2 Lost Legacy

Home > Mystery > 2 Lost Legacy > Page 24
2 Lost Legacy Page 24

by Annette Dashofy


  “Oh, for heaven’s sake, Zoe. Just because you live on a farm doesn’t mean you have to eat like a pig.”

  At least she had her mother’s attention. “And just because you’re on the verge of going to jail doesn’t mean you have to live on bread and water. Eat.”

  Kimberly huffed but leaned forward and inspected the contents of the plate in front of her. She picked up the slice, handling it as if her nail polish was still wet.

  Zoe waited until her mother had taken a couple of bites and visibly relaxed before breaking the silence. “Why didn’t you say anything about Tom flying in three days ahead of you?”

  Kimberly chewed slowly. Swallowed. “You never asked.”

  Zoe glared at her. “Don’t be a smartass, Mother.”

  “Watch your mouth.” Kimberly turned her attention back to her pizza. “I had commitments at the end of the week and couldn’t take time away until Saturday. Tom was eager to see you, so he left early.”

  “But Tom didn’t come see me. I never saw him until you both showed up. Together.”

  Kimberly sighed dramatically. “True. When he picked me up at the airport, he told me he’d run into some old friends and ended up spending time with them instead of you. He felt so bad. We decided not to say anything because we knew your feelings would be hurt.”

  Zoe choked out a short laugh. “That’s a switch. You never worried about my feelings before.”

  Kimberly flung the slice of pizza down onto the plate. “This is why we never should have come here. You take such pleasure in playing the poor wounded little girl. Well, grow up, Zoe. Believe it or not, Tom and I really do worry about you.”

  Zoe let her slice drop as well, her appetite gone. “All right. What about after you learned of James Engle’s death. Didn’t you wonder about Tom then?”

  “No. Heavens, no. You can’t possibly believe Tom had anything to do with that, do you?”

  Zoe leaned back in the chair crossing her arms. “Think about it, Mom.”
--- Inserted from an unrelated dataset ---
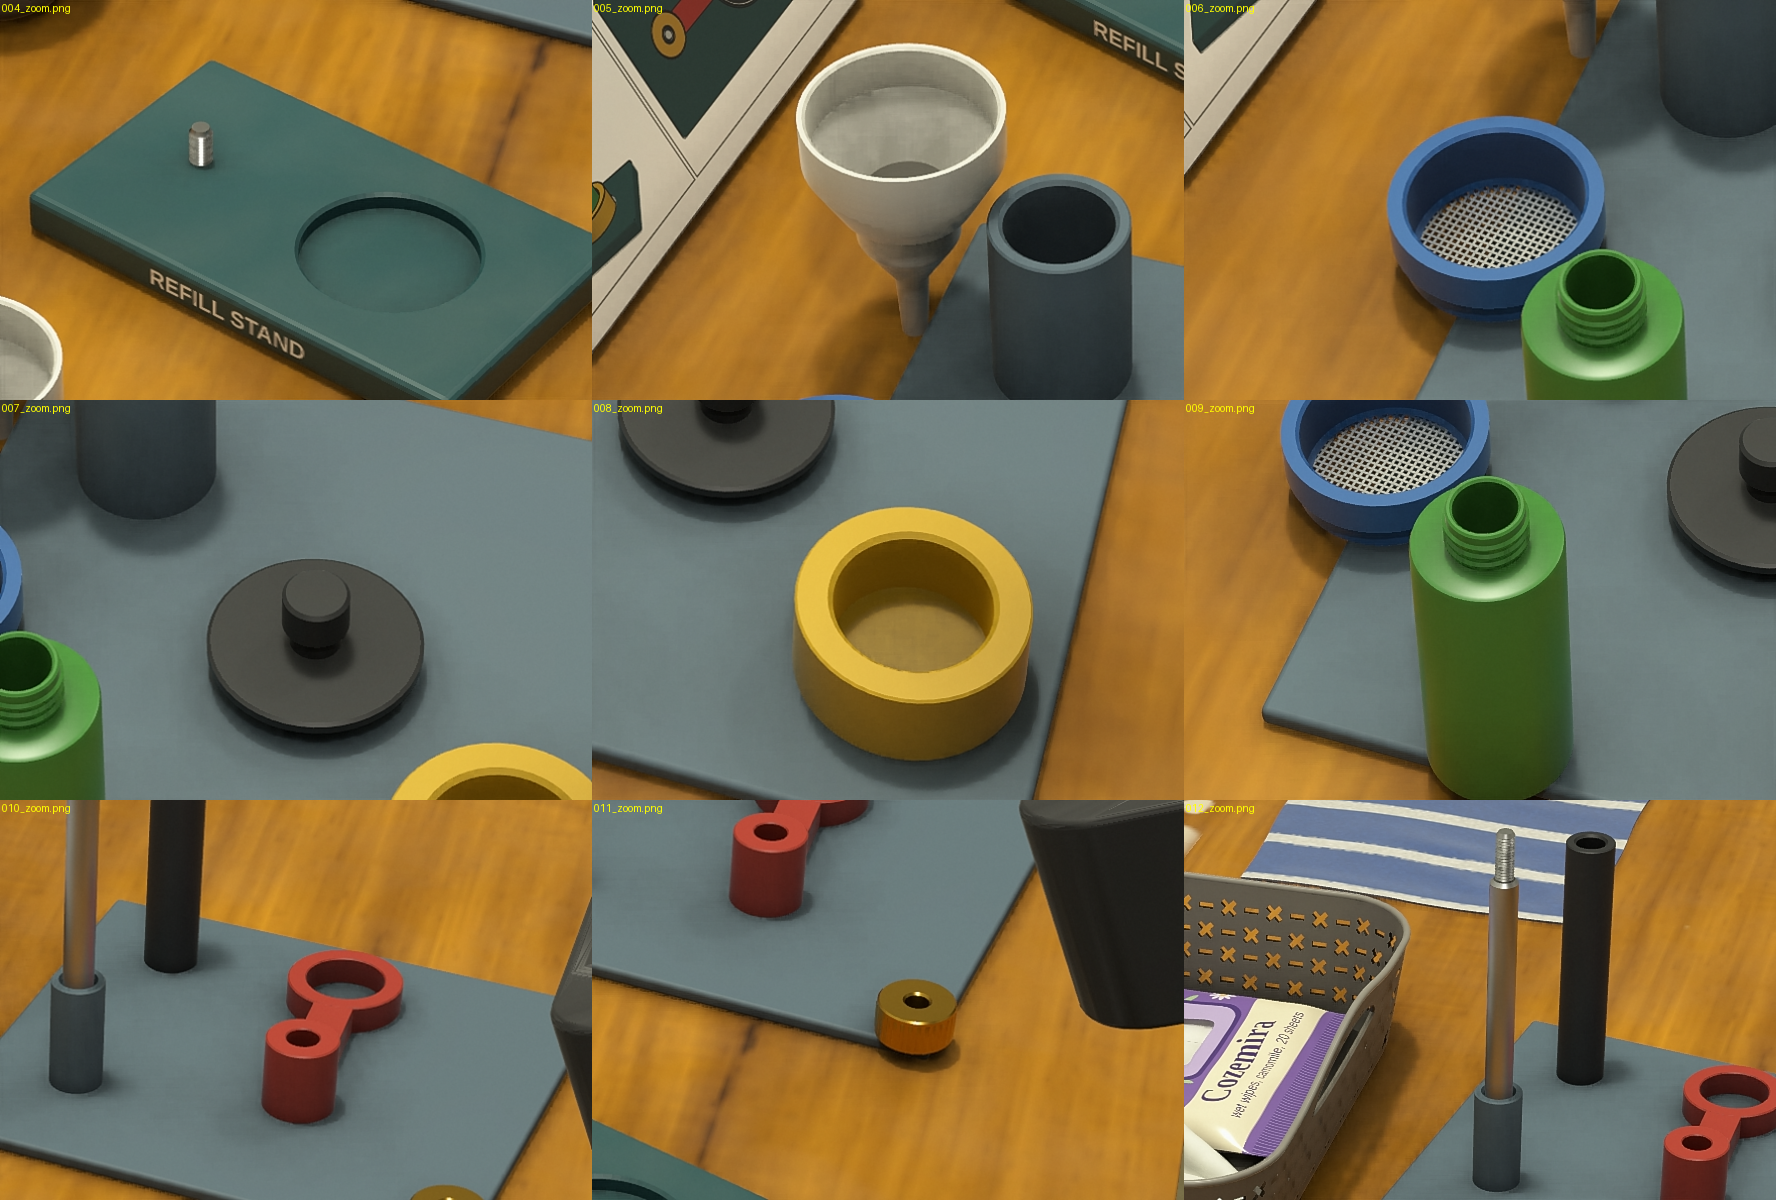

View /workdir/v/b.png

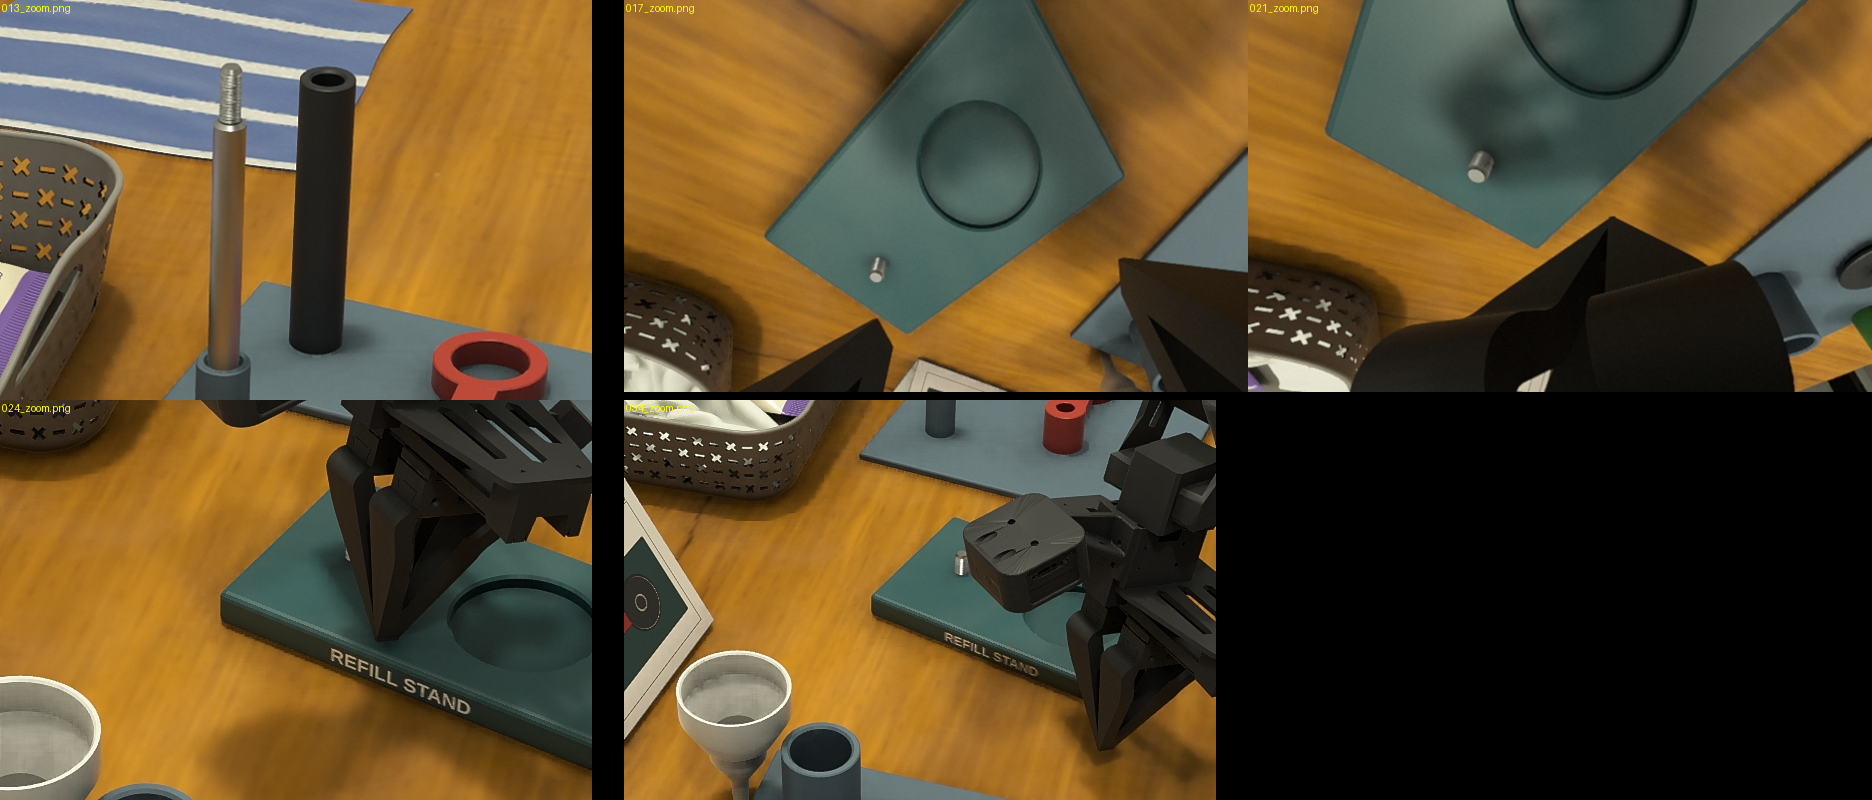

  “I don’t have to. Tom did not kill Jim Engle.”

  From inside Zoe’s pocket, her phone buzzed. She ignored it. “Okay. What friends did he run into and spend time with when he got here?”

  Kimberly shifted in her chair and took another look at her plate, pushing what was left of the pizza around in a small circle. “I don’t know.”

  “Did you ask?”

  “No. I don’t care who he spends time with.”

  Zoe considered reaching over and giving her mother a shake. Was she really so naive? “You don’t care? Really? What if the friend was a woman?”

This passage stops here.